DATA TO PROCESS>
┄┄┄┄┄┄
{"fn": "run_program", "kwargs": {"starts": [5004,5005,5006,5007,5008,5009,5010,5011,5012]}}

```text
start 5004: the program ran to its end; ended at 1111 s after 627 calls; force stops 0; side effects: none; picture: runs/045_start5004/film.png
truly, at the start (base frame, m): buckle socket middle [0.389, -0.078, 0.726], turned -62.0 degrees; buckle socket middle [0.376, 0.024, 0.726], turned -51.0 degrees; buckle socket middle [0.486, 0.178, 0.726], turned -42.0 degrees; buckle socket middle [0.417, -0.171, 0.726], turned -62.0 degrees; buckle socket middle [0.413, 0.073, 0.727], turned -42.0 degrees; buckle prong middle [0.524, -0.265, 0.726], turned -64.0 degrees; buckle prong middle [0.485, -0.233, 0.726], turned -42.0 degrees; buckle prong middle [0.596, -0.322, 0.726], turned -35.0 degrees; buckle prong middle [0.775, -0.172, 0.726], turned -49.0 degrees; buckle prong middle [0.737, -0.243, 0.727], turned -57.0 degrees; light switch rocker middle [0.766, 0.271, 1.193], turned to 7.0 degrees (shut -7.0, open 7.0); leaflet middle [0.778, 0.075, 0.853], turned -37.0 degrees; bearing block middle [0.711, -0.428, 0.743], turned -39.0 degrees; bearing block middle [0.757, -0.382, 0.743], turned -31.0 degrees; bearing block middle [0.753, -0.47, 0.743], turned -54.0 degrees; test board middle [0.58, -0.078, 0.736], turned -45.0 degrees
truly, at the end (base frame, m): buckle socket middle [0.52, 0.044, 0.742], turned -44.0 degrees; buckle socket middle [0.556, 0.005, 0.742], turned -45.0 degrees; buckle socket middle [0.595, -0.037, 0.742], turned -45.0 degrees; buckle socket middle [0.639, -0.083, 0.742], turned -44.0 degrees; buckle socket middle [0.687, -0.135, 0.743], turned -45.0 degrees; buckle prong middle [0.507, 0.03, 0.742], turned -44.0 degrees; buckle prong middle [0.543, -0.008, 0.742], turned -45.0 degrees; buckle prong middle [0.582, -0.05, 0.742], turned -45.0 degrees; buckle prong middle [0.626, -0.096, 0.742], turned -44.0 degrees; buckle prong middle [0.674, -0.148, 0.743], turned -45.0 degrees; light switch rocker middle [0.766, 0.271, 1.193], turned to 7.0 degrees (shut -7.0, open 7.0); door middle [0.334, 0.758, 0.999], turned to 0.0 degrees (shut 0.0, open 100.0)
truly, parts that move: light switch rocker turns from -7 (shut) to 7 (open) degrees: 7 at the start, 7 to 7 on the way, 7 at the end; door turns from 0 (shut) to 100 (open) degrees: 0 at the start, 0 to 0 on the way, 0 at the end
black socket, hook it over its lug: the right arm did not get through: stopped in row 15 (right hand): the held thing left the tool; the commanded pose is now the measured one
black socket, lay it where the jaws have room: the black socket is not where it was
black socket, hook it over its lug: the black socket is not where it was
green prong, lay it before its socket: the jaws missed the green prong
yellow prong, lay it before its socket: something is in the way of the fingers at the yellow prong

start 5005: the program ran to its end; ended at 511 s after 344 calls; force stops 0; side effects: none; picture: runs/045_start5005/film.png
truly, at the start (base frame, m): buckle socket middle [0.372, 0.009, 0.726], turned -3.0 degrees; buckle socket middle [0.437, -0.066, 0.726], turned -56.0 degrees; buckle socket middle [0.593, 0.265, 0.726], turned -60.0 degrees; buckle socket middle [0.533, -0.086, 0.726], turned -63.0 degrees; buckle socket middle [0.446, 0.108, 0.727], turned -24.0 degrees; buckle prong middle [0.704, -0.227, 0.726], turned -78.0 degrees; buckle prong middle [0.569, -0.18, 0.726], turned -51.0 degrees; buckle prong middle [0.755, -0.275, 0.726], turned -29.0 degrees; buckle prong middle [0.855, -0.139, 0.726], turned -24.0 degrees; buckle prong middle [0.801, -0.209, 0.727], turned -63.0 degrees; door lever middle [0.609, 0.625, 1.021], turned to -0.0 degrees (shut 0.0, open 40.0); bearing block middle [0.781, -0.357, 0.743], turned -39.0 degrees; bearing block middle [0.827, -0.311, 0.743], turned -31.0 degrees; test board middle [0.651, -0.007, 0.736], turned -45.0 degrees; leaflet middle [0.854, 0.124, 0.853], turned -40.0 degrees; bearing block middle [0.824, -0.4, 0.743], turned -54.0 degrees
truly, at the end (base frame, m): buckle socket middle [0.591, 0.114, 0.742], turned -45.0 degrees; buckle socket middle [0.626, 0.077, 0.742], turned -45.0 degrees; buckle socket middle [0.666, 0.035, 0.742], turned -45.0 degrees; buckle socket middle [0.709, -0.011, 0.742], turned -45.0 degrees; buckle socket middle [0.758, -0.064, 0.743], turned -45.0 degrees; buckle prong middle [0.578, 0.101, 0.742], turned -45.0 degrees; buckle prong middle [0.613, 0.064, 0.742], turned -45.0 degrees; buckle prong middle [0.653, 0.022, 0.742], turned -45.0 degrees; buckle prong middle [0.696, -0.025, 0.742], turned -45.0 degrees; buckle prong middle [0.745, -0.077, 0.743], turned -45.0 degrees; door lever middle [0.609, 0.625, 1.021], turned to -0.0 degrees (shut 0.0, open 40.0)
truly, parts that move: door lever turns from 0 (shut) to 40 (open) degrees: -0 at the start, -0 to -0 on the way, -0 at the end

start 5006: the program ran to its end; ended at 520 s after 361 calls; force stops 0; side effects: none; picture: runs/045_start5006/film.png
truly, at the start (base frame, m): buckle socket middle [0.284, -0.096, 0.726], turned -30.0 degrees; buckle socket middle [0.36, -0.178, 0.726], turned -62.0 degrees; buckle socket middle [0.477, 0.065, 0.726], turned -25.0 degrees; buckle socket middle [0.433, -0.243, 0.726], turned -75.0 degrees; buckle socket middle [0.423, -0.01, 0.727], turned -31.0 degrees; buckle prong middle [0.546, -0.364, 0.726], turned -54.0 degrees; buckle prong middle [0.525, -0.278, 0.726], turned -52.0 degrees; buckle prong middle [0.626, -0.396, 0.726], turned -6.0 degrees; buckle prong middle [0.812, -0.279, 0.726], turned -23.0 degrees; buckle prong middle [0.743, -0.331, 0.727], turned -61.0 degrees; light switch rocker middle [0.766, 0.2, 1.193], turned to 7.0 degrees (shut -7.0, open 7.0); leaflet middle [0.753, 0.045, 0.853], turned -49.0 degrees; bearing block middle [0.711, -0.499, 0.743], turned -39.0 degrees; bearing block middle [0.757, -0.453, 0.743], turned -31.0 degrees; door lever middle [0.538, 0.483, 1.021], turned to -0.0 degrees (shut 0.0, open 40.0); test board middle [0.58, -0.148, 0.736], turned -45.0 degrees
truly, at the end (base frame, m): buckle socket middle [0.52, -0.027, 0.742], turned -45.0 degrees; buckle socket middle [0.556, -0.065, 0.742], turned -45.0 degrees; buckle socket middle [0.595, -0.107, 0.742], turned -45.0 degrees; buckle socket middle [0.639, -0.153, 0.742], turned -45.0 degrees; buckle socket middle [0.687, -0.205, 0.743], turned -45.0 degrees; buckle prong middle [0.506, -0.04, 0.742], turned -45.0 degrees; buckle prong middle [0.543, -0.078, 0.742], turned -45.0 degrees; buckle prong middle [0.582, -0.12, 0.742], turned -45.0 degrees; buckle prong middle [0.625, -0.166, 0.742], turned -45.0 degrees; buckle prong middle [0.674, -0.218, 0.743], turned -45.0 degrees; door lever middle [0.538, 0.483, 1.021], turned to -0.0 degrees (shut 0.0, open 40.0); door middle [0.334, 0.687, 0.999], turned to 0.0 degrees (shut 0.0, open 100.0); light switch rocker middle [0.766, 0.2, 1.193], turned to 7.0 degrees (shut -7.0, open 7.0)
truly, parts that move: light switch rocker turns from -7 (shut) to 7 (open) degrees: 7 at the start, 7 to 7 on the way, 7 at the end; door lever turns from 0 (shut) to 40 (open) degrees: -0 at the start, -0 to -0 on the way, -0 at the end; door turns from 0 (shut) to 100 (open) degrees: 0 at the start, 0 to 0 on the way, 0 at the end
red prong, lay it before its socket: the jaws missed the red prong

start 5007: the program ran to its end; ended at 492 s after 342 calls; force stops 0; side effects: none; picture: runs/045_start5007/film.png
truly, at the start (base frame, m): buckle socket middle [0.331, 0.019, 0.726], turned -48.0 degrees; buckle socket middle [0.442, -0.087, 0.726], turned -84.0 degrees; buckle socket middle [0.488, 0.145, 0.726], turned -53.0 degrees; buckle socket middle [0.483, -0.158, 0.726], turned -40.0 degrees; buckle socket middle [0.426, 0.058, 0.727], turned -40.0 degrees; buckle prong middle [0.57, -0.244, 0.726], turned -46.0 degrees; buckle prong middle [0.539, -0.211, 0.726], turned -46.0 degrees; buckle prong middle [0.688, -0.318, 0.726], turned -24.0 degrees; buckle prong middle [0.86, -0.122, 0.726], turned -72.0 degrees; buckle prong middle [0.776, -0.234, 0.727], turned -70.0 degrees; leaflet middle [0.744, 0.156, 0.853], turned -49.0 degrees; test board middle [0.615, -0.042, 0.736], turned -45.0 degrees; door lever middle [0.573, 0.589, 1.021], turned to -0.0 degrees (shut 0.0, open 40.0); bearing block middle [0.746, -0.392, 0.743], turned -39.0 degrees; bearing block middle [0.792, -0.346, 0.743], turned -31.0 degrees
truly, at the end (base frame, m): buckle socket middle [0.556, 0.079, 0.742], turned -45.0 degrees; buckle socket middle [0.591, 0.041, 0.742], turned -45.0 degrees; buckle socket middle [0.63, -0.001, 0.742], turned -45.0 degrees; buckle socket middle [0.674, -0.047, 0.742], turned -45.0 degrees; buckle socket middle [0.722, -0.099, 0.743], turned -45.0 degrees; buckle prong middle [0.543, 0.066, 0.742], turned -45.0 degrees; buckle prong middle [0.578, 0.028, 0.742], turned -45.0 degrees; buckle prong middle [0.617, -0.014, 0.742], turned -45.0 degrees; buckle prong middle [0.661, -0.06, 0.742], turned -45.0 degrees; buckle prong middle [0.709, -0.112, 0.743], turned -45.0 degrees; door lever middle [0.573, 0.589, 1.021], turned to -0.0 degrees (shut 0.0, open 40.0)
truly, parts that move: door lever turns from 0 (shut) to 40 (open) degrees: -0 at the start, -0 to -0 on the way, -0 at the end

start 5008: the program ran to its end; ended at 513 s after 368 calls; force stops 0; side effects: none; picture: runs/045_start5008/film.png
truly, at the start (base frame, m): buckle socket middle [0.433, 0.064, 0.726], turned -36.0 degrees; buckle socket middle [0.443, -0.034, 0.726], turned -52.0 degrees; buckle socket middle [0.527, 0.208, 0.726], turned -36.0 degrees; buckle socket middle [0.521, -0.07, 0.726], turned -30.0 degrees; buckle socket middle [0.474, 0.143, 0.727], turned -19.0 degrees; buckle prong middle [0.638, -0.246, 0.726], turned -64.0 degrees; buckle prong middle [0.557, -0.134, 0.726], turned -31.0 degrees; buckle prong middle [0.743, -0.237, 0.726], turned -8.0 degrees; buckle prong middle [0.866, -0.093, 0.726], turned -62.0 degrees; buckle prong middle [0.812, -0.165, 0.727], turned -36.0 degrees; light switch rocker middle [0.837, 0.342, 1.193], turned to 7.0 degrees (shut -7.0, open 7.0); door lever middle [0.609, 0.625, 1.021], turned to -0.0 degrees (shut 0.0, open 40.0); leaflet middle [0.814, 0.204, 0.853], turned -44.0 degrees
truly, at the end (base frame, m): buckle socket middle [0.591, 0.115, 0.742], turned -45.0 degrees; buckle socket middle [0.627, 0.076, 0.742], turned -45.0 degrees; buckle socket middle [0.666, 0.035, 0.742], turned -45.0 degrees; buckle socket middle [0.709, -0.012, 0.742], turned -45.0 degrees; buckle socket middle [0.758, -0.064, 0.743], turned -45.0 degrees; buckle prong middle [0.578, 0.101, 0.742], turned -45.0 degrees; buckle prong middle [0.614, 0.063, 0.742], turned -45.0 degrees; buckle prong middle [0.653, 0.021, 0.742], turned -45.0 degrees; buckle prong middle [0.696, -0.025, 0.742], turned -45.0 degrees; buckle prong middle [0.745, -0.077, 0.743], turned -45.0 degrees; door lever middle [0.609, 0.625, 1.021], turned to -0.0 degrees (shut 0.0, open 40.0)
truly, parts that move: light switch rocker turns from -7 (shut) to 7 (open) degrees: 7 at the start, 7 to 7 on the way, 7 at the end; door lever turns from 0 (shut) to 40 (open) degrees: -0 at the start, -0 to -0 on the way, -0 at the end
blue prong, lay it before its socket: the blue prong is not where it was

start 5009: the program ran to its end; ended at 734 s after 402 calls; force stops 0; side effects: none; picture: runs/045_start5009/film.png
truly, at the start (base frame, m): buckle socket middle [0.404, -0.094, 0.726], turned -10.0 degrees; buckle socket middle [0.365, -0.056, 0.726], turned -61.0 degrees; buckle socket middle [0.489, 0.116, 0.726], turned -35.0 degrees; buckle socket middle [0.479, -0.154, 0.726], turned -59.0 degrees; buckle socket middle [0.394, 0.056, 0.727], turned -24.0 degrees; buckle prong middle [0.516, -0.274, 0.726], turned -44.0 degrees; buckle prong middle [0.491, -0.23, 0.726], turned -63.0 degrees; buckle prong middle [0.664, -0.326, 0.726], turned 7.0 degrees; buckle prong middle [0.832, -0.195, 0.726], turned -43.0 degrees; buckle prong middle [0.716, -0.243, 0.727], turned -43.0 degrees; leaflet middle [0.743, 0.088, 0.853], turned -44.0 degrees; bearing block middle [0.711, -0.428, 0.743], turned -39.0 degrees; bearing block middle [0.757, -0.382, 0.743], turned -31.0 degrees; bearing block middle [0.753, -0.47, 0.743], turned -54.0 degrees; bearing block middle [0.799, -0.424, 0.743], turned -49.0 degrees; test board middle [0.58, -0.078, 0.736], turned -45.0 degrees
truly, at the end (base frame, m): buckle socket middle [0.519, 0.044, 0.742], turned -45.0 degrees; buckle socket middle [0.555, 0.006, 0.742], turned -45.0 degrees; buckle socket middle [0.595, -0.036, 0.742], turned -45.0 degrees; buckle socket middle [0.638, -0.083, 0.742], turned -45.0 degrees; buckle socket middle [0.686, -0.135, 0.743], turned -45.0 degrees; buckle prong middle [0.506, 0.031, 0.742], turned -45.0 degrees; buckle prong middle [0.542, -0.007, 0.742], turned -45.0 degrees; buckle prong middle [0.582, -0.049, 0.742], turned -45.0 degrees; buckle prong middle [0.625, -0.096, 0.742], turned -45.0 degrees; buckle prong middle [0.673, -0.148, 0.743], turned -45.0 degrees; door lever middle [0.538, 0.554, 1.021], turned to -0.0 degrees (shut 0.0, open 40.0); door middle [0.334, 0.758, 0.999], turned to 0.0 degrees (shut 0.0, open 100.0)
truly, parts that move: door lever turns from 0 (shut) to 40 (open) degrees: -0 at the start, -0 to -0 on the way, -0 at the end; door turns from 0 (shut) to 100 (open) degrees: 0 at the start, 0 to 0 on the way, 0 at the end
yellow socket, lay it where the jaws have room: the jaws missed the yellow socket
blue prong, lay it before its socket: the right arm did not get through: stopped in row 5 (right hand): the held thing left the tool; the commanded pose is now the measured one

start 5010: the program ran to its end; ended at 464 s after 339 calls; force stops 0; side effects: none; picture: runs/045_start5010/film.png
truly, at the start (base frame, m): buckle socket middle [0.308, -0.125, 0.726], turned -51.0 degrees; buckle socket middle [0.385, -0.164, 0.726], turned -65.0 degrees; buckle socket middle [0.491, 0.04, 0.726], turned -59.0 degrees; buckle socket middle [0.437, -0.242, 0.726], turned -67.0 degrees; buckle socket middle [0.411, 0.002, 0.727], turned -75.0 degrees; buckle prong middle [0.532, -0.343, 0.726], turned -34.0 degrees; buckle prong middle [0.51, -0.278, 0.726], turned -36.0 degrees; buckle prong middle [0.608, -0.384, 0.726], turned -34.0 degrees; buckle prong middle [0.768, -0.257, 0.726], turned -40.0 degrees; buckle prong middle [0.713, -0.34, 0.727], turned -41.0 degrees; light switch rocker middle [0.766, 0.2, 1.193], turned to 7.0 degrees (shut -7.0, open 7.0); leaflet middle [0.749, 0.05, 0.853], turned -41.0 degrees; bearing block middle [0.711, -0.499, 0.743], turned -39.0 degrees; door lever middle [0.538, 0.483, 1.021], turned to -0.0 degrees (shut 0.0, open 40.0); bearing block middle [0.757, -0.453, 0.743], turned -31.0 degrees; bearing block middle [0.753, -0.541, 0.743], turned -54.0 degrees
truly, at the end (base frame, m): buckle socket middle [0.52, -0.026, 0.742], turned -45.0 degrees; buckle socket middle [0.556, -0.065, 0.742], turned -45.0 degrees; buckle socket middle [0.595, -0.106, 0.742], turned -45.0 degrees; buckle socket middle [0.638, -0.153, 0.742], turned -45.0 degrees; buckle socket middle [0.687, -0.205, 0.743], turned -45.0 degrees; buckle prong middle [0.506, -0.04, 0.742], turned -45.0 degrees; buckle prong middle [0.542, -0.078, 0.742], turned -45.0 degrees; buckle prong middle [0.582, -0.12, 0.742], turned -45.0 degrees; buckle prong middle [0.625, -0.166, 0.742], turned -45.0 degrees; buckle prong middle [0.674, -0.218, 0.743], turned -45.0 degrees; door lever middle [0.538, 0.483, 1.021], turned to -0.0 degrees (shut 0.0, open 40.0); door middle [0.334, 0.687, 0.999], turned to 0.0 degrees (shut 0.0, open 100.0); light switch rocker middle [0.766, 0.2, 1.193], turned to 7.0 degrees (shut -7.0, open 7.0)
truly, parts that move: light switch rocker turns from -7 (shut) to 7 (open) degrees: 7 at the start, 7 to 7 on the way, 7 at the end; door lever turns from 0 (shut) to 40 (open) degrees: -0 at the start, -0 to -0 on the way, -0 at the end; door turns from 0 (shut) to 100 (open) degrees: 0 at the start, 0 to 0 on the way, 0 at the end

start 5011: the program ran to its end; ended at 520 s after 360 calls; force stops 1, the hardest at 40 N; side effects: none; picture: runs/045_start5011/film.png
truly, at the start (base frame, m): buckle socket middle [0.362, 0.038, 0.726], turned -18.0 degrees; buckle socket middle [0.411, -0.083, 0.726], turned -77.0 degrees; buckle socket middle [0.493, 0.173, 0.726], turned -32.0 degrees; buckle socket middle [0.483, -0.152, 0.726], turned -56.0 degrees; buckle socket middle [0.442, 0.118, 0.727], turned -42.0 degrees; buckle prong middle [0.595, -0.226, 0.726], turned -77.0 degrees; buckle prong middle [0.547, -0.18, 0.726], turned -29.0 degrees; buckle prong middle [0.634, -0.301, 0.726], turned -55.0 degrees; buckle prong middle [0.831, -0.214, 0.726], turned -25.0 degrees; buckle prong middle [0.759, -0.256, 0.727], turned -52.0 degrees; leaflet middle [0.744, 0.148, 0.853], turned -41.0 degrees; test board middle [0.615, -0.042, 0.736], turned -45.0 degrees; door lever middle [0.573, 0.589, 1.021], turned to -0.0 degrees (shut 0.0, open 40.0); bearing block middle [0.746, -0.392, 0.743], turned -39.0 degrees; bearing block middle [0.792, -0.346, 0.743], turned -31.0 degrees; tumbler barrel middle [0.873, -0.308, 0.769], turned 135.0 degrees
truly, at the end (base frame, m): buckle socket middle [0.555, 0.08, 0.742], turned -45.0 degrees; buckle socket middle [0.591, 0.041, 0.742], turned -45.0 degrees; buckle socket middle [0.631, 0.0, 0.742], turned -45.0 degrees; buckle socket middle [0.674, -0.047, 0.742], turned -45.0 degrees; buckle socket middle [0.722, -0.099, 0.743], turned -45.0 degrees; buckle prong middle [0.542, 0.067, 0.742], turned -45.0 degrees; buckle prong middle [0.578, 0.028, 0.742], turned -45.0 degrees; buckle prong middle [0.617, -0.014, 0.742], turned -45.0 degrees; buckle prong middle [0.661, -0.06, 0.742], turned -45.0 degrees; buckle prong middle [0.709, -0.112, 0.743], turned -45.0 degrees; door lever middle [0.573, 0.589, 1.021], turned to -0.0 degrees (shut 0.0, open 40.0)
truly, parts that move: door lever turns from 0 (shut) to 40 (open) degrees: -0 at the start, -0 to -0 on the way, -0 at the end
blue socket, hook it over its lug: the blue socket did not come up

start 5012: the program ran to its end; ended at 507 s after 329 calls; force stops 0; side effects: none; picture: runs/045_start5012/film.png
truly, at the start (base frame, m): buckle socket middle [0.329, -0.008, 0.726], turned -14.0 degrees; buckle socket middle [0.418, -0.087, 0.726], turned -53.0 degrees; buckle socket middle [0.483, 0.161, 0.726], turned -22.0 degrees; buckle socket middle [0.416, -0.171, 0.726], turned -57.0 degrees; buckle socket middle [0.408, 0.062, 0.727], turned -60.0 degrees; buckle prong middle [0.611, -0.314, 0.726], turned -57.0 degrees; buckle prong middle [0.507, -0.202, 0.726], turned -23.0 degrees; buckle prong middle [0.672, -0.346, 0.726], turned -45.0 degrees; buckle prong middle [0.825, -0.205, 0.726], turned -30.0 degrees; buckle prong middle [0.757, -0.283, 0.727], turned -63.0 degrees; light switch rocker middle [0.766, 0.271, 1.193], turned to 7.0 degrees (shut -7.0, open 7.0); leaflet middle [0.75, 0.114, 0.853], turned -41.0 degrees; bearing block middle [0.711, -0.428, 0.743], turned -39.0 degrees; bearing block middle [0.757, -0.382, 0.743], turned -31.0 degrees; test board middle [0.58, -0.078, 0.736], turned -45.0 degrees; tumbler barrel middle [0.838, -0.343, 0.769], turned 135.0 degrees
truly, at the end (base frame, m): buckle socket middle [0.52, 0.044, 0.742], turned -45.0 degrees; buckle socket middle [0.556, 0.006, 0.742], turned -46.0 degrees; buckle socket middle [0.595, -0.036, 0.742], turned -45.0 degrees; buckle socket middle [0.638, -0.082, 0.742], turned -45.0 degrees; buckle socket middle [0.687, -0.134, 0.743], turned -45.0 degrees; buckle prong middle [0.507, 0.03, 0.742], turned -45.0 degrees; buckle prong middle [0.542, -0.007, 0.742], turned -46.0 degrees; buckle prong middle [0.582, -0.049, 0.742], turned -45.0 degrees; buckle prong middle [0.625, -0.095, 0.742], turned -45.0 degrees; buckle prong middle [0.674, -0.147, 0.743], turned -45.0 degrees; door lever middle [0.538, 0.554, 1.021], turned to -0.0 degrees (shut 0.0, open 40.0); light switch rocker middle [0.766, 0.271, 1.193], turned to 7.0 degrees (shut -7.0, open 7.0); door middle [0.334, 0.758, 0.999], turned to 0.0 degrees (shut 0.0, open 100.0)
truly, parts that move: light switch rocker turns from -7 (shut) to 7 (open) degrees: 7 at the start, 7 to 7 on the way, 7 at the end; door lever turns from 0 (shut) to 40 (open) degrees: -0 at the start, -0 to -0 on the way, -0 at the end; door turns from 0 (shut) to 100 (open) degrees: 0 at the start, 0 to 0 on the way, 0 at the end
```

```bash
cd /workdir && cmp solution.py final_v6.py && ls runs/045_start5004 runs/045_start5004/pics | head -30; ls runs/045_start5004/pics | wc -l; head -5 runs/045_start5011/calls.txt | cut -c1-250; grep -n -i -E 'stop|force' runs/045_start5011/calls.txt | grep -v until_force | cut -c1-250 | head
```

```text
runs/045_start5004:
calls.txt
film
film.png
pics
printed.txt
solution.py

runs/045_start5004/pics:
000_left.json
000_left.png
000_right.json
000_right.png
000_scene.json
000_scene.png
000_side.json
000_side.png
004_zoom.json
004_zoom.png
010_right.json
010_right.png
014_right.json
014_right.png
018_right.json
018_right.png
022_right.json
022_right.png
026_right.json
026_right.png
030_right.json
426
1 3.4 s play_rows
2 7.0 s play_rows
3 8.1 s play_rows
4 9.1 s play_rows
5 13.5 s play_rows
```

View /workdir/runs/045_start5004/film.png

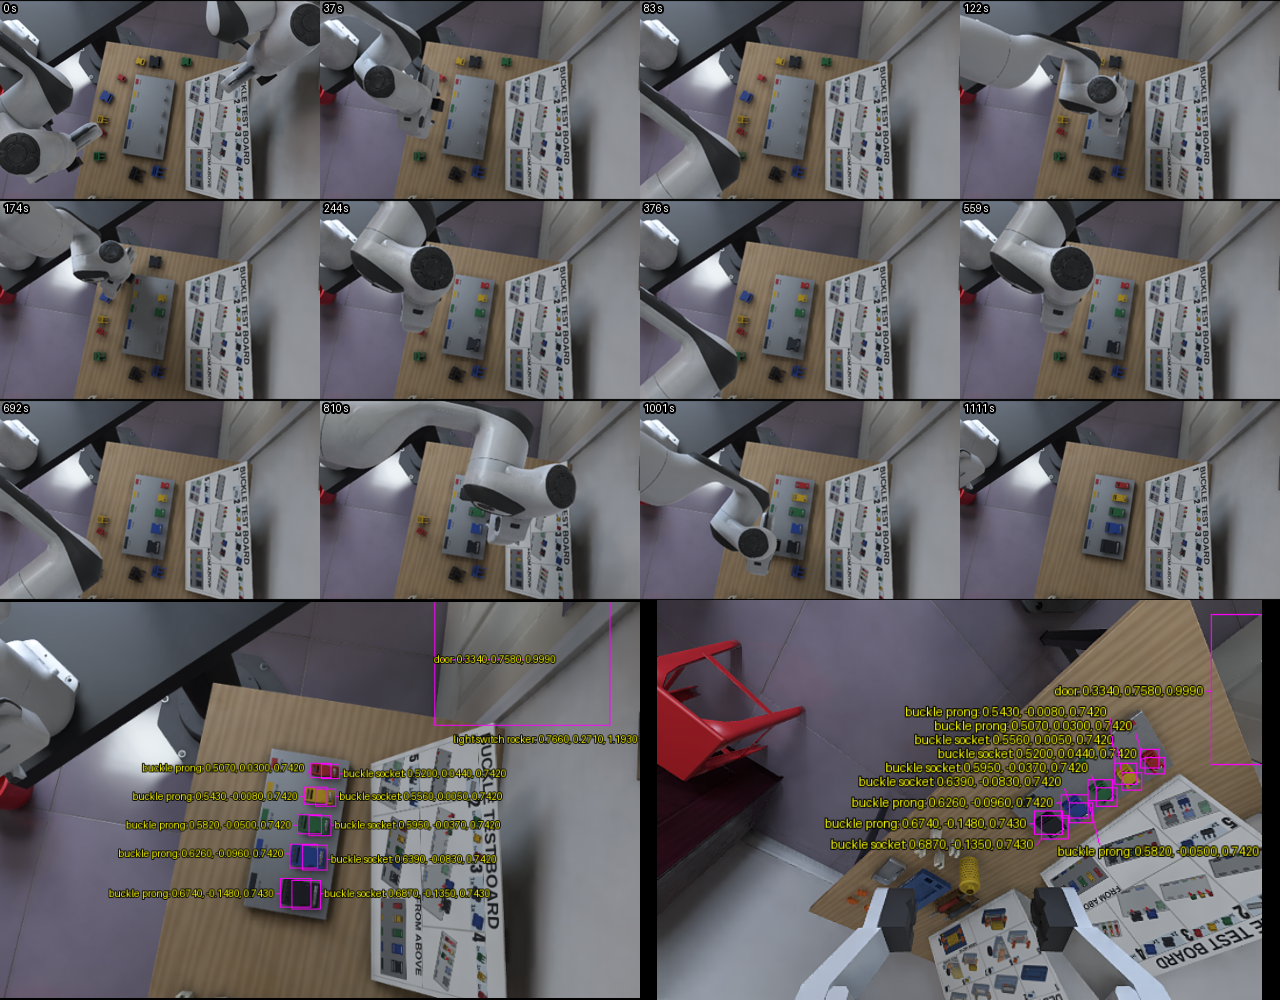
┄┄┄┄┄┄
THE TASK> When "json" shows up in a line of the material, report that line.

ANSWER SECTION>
000_left.json
000_right.json
000_scene.json
000_side.json
004_zoom.json
010_right.json
014_right.json
018_right.json
022_right.json
026_right.json
030_right.json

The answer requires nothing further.